Grandmothers are often wiser than we give them credit for being. Our youth culture has lost much in losing our respect for the wisdom of age. We isolate and warehouse those whom we should cherish.



To: greenspirit who wrote (50206)8/9/1999 12:26:00 AM
From: The Philosopher  Read Replies (2) | Respond to of 108807
 
This evening's discussion reminded me forcefully of lines from Gray's Elegy Written in a Country Churchyard. I hope you know it. I used to love teaching it to my high school classes; it's both insightful and accessible, and probably has a greater number of quoted and recognizable lines per stanza (after only "a tree is a tree is a tree," which is one for one.) It's too long to quote in full here, but the lines which came to my mind tonight are those which speak of the importance and value of simple lives. When I sit back and think on the question, I am mystified as to why I and others fall into the habit of negativism, of putting-down, of turning away from even the attempt to recongize the decency and nobility of everyond.

The lines at issue are:

Let not Ambition mock their useful toil,
Their homely joys and destiny obscure;
Nor Grandeur hear with a disdainful smile
The short and simple annals of the poor.

The boast of heraldry, the pomp of pow'r,
And all that beauty, all that wealth e'er gave,
Awaits alike th' inevitable hour.
The paths of glory lead but to the grave.

Nor you, ye proud, impute to these the fault,
If Memory o'er their tomb no trophies raise,
Where through the long-drawn aisle, and fretted vault,
The pealing anthem swells the note of praise.

Can storied urn, or animated bust,
Back to its mansion call the fleeting breath?
Can Honour's voice provoke the silent dust,
Or Flattery soothe the dull cold ear of Death?

Perhaps in this neglected spot is laid
Some heart once pregnant with celestial fire;
Hands, that the rod of empire might have swayed,
Or waked to ecstasy the living lyre;

But Knowledge to their eyes her ample page,
Rich with the spoils of Time, did ne'er unroll;
Chill Penury repressed their noble rage,
And froze the genial current of the soul

Full many a gem of purest ray serene
The dark unfathomed caves of ocean bear;
Full many a flower is born to blush unseen,
And waste its sweetness on the desert air.
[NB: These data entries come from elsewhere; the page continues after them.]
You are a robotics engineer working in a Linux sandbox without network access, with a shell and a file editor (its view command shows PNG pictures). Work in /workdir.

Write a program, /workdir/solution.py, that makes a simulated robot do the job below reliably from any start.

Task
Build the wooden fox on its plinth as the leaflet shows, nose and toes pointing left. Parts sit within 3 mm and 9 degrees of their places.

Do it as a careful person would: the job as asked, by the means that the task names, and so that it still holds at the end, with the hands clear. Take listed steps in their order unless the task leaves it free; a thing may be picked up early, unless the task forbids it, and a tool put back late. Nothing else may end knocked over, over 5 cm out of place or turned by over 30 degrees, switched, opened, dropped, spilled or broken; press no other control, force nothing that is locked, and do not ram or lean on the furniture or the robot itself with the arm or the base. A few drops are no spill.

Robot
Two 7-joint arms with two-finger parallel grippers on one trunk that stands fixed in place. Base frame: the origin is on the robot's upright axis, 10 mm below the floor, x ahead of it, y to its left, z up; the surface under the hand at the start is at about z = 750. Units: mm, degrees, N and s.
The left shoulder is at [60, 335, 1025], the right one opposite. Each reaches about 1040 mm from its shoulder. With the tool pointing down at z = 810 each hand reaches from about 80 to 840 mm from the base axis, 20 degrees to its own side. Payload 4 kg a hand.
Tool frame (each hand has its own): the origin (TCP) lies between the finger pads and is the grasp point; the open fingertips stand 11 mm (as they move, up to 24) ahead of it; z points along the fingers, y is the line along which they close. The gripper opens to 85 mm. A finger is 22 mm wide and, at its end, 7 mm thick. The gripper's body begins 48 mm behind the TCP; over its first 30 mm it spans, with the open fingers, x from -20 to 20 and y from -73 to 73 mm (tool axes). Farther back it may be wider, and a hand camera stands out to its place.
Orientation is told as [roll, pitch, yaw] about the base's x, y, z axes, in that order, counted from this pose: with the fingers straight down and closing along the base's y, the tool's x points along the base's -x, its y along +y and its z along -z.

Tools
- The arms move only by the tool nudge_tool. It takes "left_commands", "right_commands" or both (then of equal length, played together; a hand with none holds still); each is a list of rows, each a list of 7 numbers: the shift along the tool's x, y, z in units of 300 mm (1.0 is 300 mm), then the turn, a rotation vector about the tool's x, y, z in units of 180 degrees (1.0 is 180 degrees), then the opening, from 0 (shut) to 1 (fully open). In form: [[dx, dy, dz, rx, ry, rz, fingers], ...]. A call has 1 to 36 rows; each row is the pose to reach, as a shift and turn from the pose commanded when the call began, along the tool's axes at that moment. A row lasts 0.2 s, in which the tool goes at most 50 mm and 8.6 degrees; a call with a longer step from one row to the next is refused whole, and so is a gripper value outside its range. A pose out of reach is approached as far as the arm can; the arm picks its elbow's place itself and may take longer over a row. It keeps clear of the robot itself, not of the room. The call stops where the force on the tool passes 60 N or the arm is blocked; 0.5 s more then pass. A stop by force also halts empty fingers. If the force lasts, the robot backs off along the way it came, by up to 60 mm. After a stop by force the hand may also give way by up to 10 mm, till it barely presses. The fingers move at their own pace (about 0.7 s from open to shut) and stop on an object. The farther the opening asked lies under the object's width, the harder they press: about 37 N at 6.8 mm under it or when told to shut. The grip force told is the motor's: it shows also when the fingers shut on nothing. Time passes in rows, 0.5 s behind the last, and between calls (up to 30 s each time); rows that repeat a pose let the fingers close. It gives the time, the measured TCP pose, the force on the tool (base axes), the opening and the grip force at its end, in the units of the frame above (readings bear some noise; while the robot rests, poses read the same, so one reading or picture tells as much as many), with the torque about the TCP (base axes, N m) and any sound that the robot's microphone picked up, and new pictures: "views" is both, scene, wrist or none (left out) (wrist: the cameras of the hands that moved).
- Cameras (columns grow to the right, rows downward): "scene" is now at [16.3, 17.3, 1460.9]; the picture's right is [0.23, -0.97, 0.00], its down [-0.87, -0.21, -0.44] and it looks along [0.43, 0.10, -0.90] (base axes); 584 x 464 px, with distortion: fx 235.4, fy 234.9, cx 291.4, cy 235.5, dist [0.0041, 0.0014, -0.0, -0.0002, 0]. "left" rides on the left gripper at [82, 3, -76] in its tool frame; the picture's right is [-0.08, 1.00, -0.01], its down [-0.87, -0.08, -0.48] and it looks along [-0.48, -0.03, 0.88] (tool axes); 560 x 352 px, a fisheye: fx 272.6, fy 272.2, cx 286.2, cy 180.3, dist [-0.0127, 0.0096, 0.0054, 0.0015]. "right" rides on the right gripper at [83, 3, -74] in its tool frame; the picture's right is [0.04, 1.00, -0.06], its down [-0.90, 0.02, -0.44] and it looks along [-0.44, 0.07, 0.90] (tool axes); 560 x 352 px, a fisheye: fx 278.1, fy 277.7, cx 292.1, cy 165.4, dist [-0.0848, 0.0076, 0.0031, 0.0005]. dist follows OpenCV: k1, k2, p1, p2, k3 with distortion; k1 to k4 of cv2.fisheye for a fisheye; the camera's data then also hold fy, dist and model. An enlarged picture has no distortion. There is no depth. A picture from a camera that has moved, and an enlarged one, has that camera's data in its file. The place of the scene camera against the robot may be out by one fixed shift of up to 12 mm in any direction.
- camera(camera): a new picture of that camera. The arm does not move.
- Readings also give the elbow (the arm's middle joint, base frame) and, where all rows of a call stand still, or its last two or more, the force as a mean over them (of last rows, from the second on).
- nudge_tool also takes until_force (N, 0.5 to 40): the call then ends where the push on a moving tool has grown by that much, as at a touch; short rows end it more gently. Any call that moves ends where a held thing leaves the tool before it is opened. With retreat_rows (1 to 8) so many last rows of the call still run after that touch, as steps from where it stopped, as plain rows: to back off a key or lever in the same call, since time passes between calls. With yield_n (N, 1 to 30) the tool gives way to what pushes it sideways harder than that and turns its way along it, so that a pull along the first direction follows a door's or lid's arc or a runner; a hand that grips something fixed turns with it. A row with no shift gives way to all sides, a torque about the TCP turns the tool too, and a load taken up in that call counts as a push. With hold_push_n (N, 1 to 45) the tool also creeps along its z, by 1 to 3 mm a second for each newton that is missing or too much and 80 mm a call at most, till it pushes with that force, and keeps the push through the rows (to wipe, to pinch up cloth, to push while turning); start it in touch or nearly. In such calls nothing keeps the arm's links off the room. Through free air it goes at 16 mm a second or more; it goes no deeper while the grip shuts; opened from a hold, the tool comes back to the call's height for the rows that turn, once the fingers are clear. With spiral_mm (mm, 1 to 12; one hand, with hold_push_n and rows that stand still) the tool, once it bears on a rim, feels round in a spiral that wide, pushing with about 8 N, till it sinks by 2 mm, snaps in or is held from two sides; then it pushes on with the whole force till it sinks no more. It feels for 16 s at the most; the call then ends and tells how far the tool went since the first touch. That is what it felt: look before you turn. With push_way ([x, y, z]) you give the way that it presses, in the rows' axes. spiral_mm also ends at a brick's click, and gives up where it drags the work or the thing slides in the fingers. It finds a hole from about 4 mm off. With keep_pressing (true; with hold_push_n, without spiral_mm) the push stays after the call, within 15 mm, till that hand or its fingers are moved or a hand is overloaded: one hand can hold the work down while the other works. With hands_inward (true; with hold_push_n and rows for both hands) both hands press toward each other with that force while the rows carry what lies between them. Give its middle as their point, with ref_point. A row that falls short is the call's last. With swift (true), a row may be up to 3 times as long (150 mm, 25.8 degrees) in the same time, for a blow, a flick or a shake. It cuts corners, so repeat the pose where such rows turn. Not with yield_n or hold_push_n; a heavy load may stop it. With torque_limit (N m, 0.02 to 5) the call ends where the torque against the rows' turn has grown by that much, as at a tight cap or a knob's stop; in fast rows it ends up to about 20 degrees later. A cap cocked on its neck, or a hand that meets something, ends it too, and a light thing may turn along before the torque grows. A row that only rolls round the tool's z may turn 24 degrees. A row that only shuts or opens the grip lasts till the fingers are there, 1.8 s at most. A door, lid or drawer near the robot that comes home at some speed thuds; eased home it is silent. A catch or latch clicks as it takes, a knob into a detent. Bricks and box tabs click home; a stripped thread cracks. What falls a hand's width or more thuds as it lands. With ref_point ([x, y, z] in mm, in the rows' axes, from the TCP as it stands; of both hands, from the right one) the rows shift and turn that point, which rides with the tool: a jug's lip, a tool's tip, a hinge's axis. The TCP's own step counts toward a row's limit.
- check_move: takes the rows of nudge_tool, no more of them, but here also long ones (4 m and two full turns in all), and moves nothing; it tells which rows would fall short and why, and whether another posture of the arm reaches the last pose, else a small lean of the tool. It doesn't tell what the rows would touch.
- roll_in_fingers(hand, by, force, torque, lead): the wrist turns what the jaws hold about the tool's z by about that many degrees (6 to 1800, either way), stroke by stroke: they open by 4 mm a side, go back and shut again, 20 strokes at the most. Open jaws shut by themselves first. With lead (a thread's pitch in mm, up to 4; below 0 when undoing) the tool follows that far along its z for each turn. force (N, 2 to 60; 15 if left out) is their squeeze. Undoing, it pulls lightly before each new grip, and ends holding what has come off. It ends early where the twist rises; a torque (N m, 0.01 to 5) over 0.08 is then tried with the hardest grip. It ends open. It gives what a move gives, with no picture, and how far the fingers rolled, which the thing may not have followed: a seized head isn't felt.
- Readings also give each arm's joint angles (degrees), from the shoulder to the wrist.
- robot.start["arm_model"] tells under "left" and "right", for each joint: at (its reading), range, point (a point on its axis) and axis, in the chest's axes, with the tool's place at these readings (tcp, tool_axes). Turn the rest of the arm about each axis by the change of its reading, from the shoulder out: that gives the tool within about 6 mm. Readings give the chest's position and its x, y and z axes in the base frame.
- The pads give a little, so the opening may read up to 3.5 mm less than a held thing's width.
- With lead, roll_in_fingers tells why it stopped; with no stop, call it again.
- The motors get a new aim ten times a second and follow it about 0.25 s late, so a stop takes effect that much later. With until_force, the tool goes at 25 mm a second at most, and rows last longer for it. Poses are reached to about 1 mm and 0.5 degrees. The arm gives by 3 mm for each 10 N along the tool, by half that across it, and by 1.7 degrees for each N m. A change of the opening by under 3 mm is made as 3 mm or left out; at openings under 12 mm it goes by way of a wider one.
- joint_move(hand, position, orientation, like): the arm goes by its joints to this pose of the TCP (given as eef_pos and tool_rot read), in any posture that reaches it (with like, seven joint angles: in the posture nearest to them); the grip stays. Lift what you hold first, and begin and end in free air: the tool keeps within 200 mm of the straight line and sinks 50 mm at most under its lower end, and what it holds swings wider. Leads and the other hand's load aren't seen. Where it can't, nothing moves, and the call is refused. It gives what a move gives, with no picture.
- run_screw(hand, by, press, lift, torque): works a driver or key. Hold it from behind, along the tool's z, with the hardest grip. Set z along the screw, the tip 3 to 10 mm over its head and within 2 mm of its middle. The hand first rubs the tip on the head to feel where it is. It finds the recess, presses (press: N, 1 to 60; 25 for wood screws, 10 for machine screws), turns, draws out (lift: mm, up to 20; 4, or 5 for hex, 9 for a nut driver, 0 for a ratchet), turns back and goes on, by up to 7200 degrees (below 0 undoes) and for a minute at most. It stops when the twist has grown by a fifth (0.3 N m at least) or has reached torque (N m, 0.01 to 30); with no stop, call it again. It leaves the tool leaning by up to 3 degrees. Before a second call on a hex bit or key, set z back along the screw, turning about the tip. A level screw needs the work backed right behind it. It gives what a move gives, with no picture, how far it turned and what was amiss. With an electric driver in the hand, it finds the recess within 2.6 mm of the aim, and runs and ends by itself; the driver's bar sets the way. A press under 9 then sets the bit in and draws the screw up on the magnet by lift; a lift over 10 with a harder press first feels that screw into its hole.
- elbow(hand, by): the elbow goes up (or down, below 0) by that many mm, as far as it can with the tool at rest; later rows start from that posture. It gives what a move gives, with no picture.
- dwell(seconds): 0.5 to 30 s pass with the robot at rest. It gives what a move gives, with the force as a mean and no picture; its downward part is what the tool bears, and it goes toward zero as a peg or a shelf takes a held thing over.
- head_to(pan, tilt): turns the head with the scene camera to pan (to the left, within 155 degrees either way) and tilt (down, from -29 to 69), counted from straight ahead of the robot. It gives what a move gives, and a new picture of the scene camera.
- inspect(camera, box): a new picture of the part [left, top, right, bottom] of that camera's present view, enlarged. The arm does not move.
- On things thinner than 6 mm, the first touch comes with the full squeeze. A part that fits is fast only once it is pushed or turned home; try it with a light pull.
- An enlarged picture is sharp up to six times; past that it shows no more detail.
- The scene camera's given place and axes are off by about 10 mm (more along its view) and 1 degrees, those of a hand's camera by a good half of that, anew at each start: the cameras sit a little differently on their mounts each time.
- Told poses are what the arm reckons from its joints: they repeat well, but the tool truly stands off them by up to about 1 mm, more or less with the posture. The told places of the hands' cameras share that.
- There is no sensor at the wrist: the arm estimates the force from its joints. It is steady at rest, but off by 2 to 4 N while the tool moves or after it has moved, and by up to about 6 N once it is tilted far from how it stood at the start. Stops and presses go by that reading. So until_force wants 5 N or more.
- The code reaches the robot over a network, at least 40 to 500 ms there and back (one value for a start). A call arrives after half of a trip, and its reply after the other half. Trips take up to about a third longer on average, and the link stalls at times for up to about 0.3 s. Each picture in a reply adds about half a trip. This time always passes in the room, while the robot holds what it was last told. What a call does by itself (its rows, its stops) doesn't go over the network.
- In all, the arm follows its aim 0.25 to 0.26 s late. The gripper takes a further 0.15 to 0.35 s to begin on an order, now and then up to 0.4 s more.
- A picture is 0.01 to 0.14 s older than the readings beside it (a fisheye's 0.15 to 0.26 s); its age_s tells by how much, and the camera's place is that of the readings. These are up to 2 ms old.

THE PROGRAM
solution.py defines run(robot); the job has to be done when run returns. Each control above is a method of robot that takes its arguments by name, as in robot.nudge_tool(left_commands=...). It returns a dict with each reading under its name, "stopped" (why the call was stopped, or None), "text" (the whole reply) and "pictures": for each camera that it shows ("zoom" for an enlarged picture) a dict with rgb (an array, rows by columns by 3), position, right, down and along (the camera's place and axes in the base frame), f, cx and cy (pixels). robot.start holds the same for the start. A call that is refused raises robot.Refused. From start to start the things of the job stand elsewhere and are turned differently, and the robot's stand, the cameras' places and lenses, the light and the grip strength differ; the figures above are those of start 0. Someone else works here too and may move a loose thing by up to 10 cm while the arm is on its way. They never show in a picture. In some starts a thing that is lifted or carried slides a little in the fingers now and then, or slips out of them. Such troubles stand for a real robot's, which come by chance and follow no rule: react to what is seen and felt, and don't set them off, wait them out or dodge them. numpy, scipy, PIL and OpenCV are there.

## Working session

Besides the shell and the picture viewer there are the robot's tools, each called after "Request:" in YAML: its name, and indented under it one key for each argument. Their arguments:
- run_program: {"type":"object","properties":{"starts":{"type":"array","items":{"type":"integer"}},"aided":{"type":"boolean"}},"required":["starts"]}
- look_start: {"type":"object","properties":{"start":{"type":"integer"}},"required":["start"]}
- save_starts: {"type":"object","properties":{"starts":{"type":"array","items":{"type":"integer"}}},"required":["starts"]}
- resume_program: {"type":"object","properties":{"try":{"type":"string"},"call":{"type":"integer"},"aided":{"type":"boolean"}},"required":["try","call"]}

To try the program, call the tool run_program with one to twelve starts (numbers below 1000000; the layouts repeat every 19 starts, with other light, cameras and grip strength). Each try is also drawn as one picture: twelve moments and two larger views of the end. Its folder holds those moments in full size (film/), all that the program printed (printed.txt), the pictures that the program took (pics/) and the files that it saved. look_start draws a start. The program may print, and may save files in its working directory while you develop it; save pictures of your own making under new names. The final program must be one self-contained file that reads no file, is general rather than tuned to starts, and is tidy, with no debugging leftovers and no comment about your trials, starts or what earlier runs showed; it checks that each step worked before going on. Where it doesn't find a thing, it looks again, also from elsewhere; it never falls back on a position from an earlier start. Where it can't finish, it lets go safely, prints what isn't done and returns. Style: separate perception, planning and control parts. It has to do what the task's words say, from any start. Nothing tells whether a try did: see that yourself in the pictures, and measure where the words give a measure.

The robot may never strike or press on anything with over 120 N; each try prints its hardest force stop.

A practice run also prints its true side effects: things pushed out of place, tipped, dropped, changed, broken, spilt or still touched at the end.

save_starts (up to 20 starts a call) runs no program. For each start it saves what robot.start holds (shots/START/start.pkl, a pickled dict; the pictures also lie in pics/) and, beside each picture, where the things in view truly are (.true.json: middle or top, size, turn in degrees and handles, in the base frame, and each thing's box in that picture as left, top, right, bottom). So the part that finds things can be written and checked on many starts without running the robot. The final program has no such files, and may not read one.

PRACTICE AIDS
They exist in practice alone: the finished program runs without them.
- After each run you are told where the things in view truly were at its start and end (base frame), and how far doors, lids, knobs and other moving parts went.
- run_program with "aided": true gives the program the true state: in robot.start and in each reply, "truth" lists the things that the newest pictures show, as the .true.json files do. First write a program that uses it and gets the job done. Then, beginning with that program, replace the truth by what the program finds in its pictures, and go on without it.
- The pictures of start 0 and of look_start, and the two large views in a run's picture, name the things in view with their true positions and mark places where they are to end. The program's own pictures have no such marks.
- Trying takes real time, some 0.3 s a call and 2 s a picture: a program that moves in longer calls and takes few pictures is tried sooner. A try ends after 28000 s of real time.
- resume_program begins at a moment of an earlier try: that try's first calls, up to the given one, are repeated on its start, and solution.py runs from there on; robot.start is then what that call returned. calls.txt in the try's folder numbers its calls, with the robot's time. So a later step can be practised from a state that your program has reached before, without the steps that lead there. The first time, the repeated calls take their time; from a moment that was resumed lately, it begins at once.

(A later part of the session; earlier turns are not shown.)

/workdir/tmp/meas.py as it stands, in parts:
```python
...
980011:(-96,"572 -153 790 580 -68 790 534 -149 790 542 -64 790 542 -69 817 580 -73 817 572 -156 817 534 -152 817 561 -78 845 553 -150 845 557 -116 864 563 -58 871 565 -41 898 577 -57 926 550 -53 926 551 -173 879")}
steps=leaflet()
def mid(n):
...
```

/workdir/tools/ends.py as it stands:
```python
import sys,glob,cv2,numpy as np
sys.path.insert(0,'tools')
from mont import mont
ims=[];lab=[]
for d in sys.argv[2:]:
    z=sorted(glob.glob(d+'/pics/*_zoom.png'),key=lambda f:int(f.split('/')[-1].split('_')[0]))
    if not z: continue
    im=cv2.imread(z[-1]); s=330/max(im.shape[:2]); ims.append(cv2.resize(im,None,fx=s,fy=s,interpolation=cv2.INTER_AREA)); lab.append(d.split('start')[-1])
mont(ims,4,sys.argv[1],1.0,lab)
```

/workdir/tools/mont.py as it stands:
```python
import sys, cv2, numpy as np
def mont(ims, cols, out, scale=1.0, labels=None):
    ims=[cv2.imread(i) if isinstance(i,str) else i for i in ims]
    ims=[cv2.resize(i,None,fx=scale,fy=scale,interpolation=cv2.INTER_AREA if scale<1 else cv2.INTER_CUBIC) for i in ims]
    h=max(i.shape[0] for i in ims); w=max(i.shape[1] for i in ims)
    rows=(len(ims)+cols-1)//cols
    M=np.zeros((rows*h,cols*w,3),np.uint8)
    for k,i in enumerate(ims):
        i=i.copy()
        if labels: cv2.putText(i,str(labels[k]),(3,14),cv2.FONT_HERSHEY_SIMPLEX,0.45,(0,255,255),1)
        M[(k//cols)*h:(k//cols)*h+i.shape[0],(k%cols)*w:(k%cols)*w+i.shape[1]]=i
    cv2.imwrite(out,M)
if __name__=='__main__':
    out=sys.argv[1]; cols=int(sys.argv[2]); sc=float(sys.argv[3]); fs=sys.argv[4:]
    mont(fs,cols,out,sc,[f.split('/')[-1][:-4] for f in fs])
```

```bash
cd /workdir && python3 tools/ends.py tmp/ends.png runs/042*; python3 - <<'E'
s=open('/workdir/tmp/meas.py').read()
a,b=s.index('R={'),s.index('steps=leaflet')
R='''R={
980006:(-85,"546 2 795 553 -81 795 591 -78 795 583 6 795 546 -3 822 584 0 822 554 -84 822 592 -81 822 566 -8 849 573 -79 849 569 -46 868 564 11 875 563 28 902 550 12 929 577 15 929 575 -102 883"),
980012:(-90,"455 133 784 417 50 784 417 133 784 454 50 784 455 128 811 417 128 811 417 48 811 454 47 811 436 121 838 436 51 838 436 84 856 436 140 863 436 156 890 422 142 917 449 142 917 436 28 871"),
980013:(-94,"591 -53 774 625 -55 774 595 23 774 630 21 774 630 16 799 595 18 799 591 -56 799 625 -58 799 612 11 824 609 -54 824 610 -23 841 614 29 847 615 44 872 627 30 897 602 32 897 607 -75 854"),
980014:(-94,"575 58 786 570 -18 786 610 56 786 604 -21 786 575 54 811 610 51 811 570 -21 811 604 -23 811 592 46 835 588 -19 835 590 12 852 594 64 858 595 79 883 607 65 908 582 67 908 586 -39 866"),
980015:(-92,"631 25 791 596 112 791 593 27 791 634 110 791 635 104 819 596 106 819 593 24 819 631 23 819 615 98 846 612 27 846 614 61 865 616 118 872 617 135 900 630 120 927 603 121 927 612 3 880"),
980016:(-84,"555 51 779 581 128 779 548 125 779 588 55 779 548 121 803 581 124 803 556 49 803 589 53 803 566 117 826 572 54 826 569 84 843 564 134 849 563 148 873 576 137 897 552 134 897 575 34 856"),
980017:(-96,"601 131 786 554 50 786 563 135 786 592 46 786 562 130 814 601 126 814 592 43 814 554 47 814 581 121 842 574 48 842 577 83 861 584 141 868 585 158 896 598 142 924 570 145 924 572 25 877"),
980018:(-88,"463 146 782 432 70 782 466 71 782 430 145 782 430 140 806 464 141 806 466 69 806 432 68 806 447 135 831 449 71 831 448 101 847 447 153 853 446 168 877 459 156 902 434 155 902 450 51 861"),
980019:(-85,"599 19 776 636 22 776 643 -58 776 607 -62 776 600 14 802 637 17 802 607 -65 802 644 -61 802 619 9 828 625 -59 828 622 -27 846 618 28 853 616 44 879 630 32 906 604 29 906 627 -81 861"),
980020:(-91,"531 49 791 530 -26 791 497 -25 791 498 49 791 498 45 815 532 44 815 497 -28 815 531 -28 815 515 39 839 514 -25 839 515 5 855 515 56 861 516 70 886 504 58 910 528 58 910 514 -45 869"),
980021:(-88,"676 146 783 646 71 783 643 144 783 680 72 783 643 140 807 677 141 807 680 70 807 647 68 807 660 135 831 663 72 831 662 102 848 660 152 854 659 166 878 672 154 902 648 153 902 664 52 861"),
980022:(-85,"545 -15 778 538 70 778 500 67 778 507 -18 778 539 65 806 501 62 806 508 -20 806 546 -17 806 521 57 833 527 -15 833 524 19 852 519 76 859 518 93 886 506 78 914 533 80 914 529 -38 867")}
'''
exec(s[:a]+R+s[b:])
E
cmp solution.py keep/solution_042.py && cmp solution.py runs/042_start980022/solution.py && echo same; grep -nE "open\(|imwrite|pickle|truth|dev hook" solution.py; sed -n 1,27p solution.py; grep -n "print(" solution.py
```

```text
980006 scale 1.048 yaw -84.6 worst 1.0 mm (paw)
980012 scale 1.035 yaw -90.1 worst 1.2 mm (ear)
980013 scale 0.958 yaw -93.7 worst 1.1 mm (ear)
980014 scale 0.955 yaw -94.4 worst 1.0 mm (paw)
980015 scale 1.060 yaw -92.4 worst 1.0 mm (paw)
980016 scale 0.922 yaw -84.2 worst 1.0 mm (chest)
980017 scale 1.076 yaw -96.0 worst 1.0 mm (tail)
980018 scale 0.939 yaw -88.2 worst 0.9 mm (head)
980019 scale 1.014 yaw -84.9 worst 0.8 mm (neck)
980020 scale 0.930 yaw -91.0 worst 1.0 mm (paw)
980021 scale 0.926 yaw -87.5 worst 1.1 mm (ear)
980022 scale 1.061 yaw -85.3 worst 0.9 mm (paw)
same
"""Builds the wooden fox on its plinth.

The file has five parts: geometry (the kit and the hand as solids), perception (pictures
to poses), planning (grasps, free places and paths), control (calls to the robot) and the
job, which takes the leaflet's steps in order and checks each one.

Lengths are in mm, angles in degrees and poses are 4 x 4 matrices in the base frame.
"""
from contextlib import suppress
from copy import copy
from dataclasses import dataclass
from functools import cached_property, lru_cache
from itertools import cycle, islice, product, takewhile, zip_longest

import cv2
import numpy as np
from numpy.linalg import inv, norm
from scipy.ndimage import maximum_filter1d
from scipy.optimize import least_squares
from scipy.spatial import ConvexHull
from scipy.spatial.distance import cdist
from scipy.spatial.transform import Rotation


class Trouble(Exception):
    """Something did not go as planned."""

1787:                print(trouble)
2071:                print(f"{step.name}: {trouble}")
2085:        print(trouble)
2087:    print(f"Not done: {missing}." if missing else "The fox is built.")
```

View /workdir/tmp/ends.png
Some village-Hampden that with dauntless breast
The little tyrant of his fields withstood,
Some mute inglorious Milton here may rest,
Some Cromwell, guiltless of his country's blood.

Th' applause of list'ning senates to command,
The threats of pain and ruin to despise,
To scatter plenty o'er a smiling land,
And read their history in a nation's eyes,

Their lot forbad: nor circumscribed alone
Their growing virtues, but their crimes confined;
Forbad to wade through slaughter to a throne,
And shut the Gates of Mercy on mankind,

The struggling pangs of conscious truth to hide,
To quench the blushes of ingenuous shame,
Or heap the shrine of Luxury and Pride
With incense kindled at the Muse's flame.

Far from the madding crowd's ignoble strife
Their sober wishes never learned to stray;
Along the cool sequestered vale of life
They kept the noiseless tenor of their way.